After a court judgment forced the government to remove more than half the people from the recent deportation flight to Jamaica, the prime minister’s press secretary said that the reaction to the case showed that ‘certain parts of Westminster still haven’t learned the lessons of the 2019 election’.
What this tells us is that for Johnson and his chief of staff, Dominic Cummings, the Tories’ success is winning Northern and Midlands seats (the so-called ‘red wall’) from Labour, was not primarily because of voters’ desire for better infrastructure but was, at base, about racist hostility to immigration and ethnic diversity.
This should not be surprising because the same team won the 2016 referendum by serving up a flood of racist anti-migrant propaganda and reprised the crude propaganda, with xenophobic language about Europeans thrown in, during the General Election itself. Remainers have often been criticised for calling Leave voters racist – but that is what Johnson/Cummings themselves believe! Labour leadership contender Lisa Nandy may be right in principle that we should ‘listen’ to the Northern voters who backed Leave and switched to the Tories – but we should be careful to hear more than the recycling of Cummings’ propaganda.

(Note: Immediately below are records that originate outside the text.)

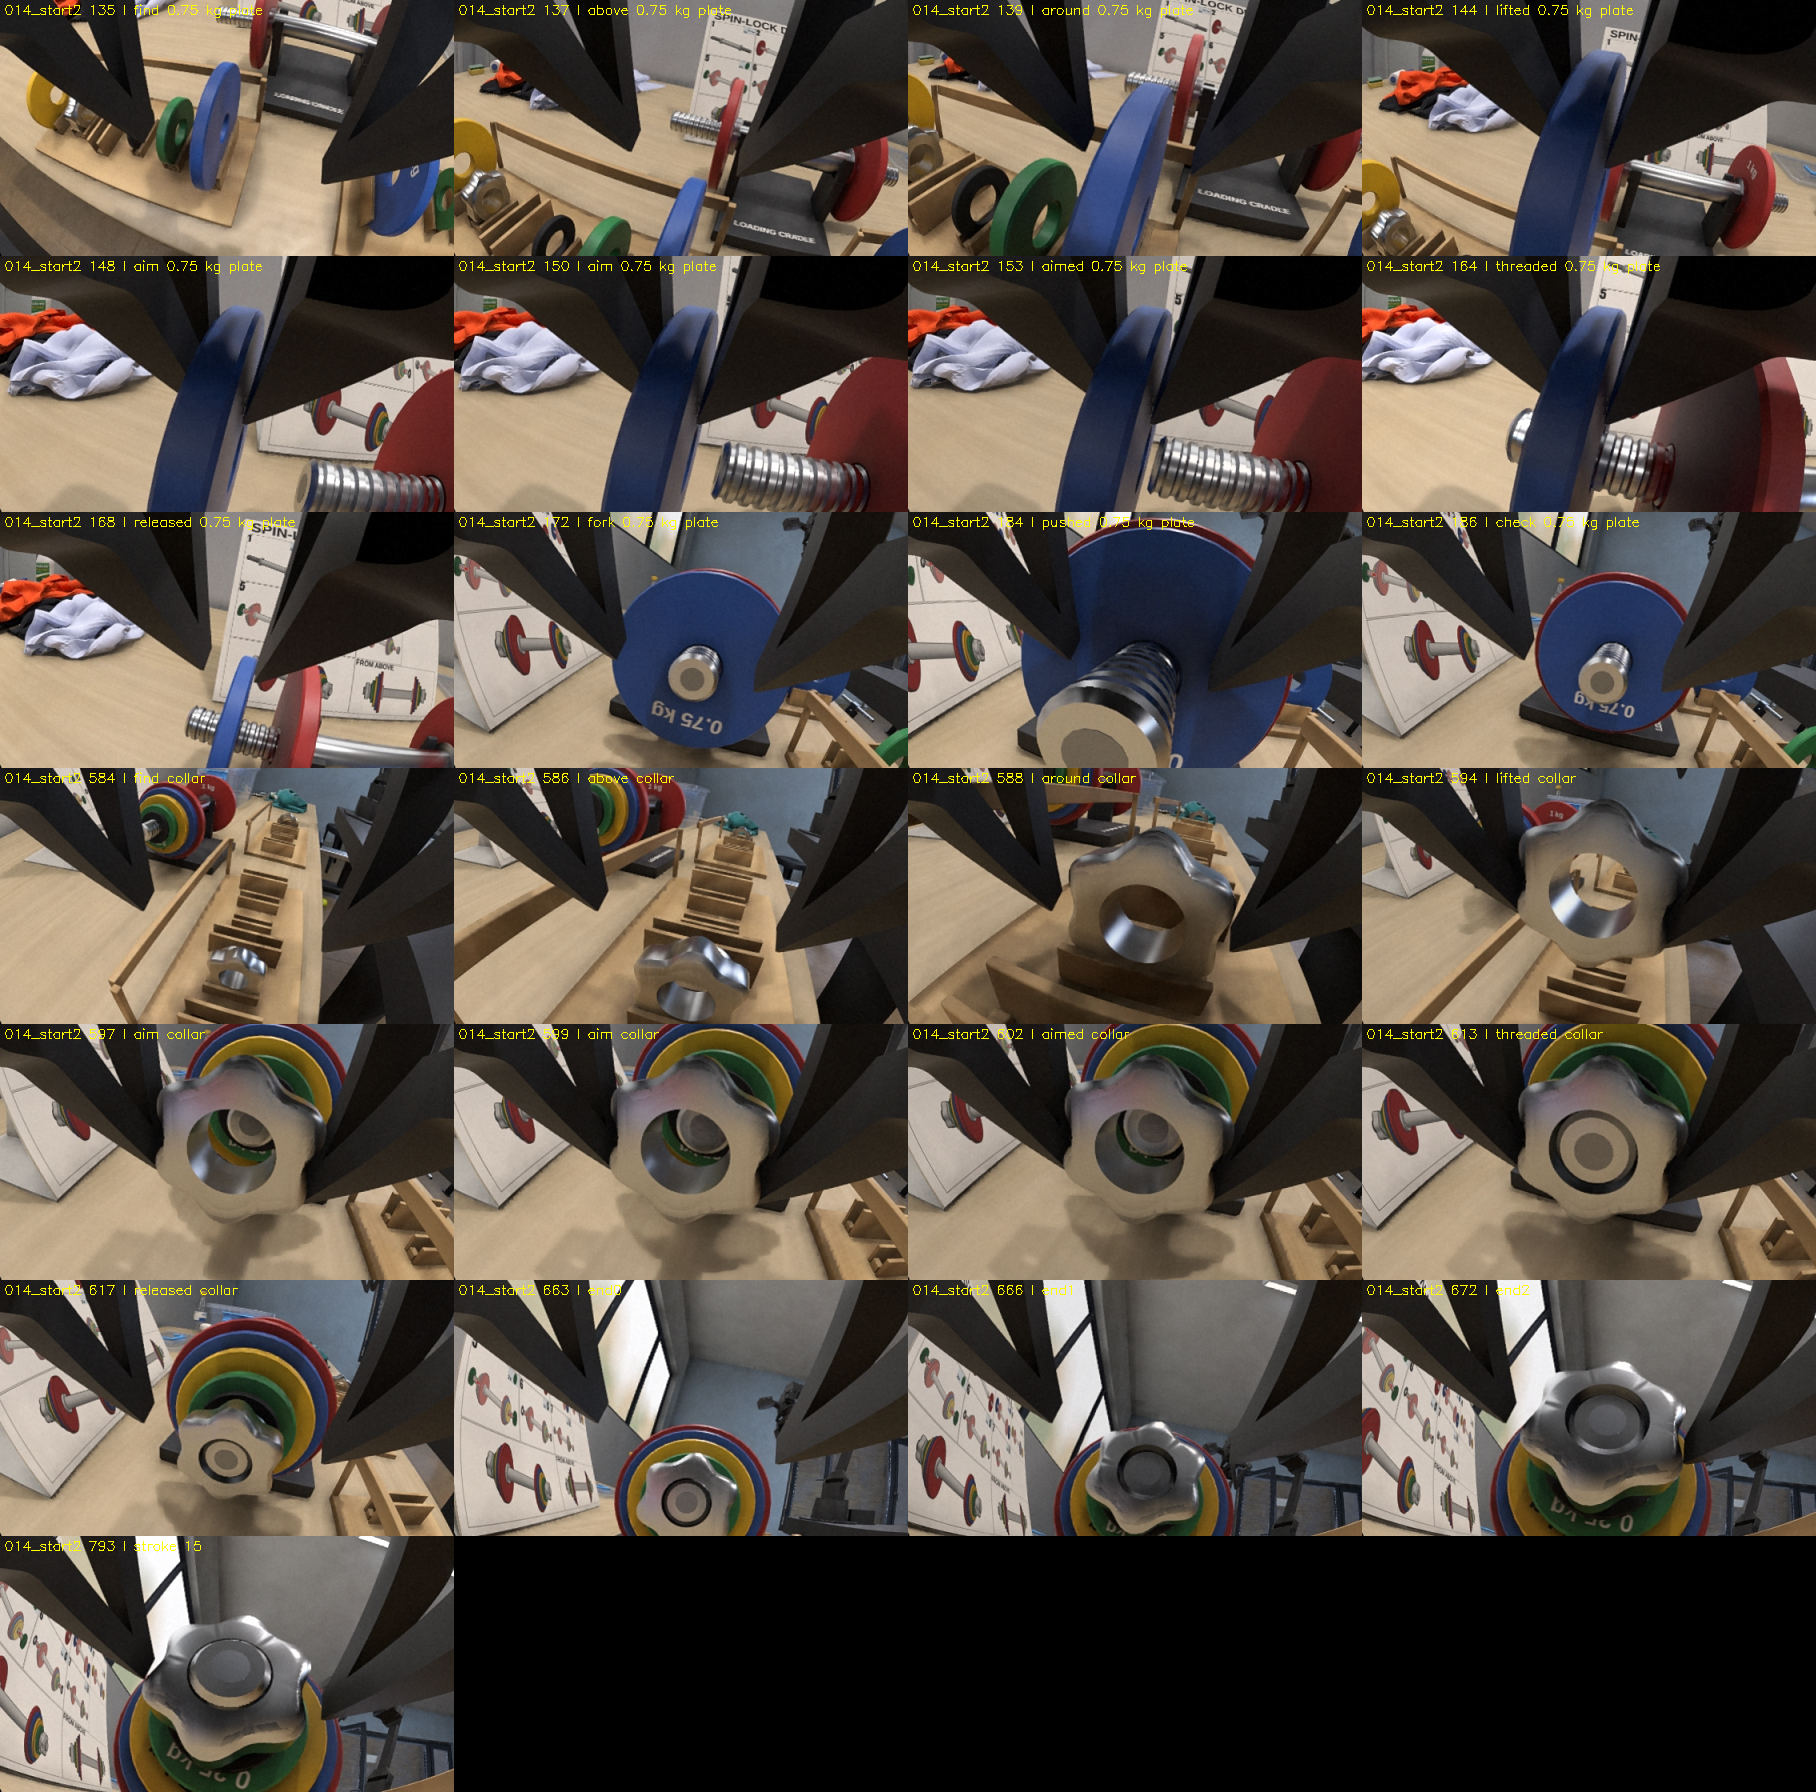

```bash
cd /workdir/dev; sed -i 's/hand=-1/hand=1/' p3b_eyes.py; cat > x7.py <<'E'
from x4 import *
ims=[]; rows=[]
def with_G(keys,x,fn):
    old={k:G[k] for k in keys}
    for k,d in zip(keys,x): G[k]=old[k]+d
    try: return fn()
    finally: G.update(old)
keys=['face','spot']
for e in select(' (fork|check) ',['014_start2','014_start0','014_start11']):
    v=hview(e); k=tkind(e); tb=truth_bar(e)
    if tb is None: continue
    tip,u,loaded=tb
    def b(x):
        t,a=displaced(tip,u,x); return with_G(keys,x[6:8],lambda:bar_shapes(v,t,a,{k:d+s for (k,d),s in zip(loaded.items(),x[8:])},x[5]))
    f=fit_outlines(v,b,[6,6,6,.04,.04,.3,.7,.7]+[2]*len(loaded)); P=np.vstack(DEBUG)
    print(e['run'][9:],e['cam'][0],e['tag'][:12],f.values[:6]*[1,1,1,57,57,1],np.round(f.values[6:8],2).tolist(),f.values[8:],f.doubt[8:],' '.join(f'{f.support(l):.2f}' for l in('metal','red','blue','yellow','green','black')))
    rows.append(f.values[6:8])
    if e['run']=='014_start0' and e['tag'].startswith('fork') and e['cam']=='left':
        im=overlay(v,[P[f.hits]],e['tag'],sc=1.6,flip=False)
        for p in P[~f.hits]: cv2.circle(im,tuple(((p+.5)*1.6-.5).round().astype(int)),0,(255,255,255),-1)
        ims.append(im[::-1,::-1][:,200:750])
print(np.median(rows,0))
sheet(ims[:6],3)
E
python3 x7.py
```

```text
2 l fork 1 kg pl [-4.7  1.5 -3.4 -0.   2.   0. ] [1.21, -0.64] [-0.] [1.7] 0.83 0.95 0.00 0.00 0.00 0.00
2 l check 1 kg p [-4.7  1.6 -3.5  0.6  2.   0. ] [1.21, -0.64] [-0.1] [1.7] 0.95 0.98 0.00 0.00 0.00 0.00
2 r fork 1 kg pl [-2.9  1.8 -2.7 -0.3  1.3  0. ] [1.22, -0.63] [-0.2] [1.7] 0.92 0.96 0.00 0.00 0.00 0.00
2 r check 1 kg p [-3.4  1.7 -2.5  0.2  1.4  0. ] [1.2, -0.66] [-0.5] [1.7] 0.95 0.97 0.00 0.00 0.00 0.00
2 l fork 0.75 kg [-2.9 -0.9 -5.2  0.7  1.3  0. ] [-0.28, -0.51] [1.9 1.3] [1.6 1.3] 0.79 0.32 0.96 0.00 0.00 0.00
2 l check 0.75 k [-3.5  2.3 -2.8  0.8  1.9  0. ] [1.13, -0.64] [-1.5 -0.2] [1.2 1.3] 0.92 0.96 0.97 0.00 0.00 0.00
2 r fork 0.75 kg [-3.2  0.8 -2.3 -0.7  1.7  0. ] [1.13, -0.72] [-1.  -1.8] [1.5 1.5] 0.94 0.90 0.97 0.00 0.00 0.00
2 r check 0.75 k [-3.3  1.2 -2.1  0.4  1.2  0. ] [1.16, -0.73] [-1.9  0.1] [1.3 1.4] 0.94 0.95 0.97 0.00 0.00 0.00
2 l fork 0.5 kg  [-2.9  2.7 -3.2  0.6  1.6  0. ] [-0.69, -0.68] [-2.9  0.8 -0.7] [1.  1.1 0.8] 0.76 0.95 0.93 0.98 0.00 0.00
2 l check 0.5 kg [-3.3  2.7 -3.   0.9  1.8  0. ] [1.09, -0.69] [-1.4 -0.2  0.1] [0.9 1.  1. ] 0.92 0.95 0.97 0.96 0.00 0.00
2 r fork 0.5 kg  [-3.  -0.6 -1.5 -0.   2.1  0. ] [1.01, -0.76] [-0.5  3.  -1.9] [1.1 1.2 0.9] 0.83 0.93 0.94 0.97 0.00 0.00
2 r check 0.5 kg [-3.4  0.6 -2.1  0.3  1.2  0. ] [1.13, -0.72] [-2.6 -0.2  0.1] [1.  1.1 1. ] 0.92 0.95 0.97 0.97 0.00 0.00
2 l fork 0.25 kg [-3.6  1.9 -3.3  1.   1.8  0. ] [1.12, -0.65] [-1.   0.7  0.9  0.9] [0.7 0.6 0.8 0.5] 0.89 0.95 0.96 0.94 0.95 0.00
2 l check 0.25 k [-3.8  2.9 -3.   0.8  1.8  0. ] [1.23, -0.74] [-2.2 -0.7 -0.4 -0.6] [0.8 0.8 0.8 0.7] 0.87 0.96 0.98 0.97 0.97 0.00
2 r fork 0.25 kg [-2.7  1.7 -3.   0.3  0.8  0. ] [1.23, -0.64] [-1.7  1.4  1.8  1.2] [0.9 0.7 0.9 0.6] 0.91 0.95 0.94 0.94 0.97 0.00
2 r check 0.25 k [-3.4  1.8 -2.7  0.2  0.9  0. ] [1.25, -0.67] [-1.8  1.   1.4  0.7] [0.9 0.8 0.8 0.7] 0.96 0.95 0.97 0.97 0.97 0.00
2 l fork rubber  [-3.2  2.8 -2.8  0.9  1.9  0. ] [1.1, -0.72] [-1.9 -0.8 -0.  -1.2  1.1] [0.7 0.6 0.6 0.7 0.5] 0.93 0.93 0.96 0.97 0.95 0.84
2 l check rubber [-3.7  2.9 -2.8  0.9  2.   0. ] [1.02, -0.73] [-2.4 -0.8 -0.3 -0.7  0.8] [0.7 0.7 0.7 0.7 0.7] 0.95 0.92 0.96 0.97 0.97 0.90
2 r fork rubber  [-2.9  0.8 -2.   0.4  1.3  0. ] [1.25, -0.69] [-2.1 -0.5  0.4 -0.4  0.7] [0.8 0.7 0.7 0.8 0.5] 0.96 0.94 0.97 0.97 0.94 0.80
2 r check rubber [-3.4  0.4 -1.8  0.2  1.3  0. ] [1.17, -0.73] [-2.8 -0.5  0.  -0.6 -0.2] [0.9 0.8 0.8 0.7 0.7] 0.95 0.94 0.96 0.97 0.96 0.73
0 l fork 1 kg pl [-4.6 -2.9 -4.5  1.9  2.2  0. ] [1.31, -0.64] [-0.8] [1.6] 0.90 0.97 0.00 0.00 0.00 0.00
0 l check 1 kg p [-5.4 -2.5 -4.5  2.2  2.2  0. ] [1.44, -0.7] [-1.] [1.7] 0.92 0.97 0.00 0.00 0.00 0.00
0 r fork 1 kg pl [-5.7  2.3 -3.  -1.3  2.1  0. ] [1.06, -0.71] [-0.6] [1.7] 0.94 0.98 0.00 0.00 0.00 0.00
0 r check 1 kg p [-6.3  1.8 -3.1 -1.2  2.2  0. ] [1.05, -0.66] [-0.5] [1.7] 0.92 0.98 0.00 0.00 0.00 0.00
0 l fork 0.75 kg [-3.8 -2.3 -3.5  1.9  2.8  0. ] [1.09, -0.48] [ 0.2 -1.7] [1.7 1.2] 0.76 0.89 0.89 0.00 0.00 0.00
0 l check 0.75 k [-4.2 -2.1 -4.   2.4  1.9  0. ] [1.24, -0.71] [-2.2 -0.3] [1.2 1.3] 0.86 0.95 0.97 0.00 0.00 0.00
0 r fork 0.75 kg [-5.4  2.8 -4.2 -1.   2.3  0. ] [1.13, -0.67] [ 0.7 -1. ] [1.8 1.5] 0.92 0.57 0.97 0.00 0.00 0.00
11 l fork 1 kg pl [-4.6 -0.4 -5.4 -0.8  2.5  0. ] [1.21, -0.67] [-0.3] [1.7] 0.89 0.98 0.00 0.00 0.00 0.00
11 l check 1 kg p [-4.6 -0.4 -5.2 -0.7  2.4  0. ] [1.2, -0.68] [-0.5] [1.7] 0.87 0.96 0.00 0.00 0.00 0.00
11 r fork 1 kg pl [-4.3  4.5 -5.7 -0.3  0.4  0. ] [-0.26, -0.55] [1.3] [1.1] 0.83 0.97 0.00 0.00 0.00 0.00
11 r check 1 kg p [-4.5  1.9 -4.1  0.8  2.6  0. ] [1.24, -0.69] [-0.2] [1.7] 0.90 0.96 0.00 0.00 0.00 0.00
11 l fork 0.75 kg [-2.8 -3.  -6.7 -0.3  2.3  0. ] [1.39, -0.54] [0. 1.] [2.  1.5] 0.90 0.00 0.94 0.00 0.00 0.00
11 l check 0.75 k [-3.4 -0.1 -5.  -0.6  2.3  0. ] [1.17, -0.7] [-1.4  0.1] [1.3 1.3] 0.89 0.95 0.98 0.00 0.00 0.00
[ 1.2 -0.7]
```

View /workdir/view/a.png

Racist symbols like the deportation flight give Johnson cover to ditch Cameron’s and May’s unworkable ‘tens of thousands’ target for immigration numbers, despite the continuing support for this from groups like Migration Watch, and introduce small changes to the immigration system like reducing the earnings threshold from £30k to £25.6k. However as I argued when Johnson/Cummings took power, there is no real liberalisation of the ‘hostile environment’ system, just a recalibration. The Windrush flight reminds us of its bottom line.